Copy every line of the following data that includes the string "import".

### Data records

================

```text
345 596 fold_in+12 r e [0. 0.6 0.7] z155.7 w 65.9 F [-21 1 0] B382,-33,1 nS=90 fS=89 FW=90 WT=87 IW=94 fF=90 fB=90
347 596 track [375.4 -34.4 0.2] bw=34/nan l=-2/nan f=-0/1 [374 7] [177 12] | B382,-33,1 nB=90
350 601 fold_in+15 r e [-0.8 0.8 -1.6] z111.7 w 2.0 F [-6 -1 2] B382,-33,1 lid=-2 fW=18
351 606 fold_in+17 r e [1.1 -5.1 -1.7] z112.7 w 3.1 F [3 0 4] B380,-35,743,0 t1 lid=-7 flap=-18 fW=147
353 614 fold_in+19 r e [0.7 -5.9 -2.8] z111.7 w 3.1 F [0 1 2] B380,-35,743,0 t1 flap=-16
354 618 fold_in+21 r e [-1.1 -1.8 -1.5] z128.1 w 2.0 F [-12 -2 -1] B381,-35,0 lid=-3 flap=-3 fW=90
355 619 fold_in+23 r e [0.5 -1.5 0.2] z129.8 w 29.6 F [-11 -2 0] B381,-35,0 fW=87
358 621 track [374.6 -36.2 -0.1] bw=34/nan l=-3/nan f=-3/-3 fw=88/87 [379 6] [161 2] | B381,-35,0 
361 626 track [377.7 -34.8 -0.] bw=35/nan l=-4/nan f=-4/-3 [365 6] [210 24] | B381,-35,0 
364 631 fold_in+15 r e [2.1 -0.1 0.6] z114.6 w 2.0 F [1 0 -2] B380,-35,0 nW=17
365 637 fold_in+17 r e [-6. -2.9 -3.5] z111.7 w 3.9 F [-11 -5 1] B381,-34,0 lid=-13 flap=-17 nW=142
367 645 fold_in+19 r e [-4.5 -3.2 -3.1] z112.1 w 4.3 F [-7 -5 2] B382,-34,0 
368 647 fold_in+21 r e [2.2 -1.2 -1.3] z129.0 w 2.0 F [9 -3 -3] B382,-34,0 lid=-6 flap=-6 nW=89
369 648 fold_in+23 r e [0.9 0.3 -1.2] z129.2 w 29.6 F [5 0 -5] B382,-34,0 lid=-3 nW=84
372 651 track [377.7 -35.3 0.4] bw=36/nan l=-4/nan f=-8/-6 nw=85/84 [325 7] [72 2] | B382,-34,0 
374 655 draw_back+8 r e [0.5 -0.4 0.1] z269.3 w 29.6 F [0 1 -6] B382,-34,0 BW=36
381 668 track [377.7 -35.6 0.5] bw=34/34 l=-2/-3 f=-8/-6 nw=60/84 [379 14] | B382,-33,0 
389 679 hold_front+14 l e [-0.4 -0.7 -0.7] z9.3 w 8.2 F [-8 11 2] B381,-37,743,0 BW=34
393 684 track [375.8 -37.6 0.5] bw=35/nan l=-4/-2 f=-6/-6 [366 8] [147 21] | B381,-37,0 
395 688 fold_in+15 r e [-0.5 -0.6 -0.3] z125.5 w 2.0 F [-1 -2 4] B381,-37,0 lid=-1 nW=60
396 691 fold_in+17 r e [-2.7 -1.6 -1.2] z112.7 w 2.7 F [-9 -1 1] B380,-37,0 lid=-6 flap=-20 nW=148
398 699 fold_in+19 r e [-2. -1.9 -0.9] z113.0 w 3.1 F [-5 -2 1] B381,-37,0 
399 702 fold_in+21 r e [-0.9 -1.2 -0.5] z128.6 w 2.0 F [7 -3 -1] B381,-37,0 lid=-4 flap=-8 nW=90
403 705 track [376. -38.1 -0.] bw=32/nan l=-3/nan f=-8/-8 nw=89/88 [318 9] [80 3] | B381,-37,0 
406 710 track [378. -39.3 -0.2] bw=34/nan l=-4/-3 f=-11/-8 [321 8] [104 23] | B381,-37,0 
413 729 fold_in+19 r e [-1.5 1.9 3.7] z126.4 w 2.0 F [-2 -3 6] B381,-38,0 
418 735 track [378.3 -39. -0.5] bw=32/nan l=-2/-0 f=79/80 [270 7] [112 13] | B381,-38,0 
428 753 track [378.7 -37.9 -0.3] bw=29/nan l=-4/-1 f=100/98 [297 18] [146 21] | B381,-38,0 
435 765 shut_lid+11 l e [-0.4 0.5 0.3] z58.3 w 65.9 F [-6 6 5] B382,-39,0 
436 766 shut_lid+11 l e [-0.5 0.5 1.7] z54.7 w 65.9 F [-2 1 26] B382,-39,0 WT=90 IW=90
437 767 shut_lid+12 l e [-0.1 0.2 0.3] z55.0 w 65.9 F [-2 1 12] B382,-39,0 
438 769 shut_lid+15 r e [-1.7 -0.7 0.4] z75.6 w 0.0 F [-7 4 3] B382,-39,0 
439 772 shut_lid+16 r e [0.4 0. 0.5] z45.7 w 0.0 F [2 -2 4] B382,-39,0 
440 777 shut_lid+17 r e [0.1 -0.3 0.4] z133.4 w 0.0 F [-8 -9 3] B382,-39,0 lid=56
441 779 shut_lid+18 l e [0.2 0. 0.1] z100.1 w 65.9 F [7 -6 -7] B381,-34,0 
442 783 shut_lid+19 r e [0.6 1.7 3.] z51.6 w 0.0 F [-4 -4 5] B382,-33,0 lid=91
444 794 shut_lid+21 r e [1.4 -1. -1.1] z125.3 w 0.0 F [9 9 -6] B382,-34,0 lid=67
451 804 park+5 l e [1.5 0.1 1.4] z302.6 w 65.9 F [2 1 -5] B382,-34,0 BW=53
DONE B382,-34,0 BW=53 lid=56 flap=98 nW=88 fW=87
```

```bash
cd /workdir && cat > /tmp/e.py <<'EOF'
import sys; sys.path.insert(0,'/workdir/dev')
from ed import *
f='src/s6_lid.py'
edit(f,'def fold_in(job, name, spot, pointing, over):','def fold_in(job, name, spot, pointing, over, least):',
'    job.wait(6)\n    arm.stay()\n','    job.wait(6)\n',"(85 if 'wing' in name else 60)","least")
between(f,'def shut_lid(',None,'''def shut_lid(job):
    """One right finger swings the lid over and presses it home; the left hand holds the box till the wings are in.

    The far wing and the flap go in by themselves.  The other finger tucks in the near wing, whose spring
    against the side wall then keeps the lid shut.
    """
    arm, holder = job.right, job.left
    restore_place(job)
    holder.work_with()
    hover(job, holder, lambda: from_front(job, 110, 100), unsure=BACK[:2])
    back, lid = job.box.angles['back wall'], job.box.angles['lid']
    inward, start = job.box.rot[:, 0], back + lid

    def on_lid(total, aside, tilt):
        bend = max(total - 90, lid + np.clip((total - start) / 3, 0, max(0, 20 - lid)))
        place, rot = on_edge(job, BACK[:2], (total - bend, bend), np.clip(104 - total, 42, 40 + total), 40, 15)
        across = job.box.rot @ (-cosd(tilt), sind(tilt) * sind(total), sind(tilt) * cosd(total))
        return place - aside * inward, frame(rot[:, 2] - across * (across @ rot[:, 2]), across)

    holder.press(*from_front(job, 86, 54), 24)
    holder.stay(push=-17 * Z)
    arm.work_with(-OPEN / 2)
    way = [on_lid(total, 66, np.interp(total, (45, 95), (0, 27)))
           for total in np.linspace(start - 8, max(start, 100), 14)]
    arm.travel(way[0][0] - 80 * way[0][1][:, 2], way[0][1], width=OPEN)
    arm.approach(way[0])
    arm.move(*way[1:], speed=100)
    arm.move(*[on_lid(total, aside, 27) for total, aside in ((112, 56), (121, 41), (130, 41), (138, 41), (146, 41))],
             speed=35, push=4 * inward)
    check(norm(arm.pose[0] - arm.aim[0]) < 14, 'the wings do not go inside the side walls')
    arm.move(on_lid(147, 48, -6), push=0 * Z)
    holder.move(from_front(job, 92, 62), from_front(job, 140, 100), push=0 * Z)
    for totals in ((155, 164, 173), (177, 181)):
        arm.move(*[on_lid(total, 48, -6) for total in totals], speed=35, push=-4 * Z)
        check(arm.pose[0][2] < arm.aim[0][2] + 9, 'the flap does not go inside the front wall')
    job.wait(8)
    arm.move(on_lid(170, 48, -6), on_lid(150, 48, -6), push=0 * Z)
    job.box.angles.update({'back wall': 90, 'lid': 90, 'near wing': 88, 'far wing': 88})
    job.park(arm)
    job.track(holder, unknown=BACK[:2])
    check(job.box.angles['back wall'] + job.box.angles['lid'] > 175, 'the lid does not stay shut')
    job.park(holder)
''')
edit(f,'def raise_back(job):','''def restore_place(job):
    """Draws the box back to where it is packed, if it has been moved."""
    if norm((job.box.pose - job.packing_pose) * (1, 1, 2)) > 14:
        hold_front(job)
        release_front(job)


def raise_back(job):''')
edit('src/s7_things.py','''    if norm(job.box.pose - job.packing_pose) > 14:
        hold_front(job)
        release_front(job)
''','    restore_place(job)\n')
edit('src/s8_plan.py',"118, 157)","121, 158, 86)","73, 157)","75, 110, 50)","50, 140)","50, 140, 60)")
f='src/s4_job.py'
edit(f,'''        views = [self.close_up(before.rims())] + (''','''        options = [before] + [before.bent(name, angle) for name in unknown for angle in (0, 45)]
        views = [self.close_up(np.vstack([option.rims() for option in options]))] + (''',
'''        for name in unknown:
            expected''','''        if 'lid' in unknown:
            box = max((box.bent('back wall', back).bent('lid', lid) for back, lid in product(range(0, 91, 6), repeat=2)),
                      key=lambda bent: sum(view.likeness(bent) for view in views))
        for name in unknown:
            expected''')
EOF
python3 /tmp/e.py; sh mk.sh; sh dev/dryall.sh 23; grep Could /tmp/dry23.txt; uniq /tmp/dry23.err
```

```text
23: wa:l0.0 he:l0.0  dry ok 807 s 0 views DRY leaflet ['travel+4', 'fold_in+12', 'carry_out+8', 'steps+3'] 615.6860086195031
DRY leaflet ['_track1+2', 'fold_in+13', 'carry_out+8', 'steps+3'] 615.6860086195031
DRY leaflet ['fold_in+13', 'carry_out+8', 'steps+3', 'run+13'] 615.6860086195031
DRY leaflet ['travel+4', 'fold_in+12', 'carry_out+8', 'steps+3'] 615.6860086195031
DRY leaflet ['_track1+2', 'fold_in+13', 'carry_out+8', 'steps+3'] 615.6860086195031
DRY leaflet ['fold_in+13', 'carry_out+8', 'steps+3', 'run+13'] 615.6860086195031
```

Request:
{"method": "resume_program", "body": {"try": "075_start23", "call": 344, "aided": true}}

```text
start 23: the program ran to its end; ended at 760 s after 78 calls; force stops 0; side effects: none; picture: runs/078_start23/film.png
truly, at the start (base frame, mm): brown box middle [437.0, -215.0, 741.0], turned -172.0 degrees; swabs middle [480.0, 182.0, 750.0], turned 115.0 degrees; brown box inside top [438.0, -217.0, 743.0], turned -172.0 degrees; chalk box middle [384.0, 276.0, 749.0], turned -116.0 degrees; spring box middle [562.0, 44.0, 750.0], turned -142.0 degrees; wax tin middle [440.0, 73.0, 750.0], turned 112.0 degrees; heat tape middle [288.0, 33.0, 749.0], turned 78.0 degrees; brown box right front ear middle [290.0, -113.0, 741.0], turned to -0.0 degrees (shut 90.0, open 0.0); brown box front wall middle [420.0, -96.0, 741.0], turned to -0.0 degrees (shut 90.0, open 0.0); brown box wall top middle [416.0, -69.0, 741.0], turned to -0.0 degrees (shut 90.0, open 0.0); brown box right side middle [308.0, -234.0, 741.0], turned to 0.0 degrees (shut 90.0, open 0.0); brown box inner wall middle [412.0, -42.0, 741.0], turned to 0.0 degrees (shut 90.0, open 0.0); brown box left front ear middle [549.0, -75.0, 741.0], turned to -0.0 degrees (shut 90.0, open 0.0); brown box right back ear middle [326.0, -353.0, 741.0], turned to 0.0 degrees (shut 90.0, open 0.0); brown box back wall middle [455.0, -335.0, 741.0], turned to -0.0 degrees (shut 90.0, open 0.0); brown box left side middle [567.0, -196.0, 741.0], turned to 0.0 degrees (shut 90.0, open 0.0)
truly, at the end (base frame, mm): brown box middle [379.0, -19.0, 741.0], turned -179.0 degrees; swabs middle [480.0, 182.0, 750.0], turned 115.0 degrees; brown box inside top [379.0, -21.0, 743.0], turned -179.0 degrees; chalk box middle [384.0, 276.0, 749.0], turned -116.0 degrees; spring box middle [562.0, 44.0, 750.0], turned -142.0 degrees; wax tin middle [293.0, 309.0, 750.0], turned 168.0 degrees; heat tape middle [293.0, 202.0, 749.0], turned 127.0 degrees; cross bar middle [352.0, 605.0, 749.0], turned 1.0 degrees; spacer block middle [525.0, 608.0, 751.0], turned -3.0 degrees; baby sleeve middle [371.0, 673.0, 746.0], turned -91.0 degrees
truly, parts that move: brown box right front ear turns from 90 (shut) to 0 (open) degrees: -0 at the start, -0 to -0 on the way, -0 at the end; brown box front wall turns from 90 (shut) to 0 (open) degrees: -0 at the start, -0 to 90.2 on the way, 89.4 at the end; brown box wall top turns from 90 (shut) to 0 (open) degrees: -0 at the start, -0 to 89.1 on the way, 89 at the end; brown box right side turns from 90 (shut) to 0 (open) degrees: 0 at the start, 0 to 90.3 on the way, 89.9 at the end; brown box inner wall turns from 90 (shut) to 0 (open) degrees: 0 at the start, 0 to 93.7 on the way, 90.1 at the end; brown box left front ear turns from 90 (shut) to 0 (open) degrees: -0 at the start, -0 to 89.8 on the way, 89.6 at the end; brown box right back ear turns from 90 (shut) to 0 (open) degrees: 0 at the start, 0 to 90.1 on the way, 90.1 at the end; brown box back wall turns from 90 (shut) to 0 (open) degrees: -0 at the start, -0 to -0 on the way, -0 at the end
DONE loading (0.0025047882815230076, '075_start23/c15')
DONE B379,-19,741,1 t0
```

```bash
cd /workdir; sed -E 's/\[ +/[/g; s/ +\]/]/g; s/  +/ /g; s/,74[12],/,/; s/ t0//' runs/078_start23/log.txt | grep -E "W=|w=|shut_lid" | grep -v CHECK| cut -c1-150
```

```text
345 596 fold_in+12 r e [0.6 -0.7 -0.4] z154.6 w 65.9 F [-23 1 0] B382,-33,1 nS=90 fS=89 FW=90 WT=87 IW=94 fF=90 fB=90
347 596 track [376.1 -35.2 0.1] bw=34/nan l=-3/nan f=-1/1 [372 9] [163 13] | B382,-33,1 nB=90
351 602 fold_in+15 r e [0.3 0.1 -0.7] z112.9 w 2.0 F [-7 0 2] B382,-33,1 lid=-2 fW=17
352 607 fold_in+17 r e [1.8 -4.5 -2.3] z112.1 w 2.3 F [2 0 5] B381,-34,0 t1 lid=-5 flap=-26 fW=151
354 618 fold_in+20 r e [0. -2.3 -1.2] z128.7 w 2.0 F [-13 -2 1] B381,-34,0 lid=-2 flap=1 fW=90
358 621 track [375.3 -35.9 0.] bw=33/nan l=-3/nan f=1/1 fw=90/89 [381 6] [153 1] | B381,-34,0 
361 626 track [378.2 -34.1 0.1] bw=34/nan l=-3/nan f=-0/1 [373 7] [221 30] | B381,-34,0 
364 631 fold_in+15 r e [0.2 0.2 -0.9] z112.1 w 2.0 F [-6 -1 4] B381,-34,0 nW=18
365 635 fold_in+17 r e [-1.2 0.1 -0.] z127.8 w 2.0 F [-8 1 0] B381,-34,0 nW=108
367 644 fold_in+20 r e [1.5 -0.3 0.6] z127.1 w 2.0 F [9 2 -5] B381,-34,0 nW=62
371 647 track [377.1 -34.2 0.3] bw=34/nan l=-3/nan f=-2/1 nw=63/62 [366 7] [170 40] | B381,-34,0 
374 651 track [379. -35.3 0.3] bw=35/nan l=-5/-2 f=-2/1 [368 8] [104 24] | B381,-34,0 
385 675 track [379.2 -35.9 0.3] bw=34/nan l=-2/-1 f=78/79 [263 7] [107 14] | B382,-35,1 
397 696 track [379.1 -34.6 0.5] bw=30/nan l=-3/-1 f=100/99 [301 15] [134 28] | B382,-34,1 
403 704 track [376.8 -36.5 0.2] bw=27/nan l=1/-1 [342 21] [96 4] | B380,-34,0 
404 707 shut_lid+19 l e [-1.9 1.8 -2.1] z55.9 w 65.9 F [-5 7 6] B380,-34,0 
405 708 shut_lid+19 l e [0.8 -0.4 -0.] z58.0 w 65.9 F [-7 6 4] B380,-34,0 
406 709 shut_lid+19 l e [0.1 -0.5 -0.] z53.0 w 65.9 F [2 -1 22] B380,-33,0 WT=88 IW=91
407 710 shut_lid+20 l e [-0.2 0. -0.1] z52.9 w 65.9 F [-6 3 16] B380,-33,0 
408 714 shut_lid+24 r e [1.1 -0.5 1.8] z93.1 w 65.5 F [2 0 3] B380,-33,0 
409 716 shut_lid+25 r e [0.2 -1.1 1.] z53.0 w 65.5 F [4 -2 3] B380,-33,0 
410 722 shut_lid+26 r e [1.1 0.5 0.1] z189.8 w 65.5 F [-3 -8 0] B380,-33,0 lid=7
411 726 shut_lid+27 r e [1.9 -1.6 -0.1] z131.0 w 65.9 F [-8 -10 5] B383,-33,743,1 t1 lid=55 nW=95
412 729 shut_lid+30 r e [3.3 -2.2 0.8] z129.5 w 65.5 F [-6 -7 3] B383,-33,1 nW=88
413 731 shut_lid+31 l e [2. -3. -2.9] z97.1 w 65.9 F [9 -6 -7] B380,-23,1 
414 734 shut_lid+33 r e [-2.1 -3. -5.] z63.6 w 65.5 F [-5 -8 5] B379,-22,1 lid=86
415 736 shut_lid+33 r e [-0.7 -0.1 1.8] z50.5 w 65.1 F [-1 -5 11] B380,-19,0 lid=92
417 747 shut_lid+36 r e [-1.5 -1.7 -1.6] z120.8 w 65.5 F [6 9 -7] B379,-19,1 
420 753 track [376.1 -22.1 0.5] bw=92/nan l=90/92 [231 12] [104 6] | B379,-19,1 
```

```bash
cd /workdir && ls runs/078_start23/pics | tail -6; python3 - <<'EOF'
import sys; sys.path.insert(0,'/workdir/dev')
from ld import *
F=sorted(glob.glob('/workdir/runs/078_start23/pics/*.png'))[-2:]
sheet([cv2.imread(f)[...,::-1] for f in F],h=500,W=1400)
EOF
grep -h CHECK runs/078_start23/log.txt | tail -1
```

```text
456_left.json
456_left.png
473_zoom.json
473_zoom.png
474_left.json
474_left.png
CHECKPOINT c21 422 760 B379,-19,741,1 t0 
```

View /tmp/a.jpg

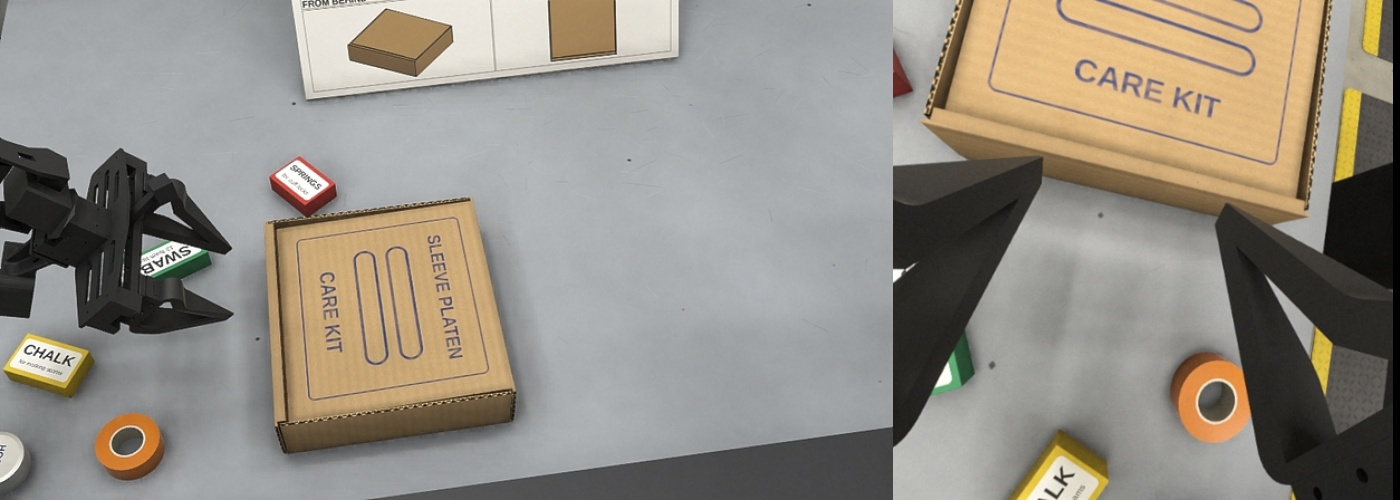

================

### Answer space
import sys; sys.path.insert(0,'/workdir/dev')
from ed import *
import sys; sys.path.insert(0,'/workdir/dev')
from ld import *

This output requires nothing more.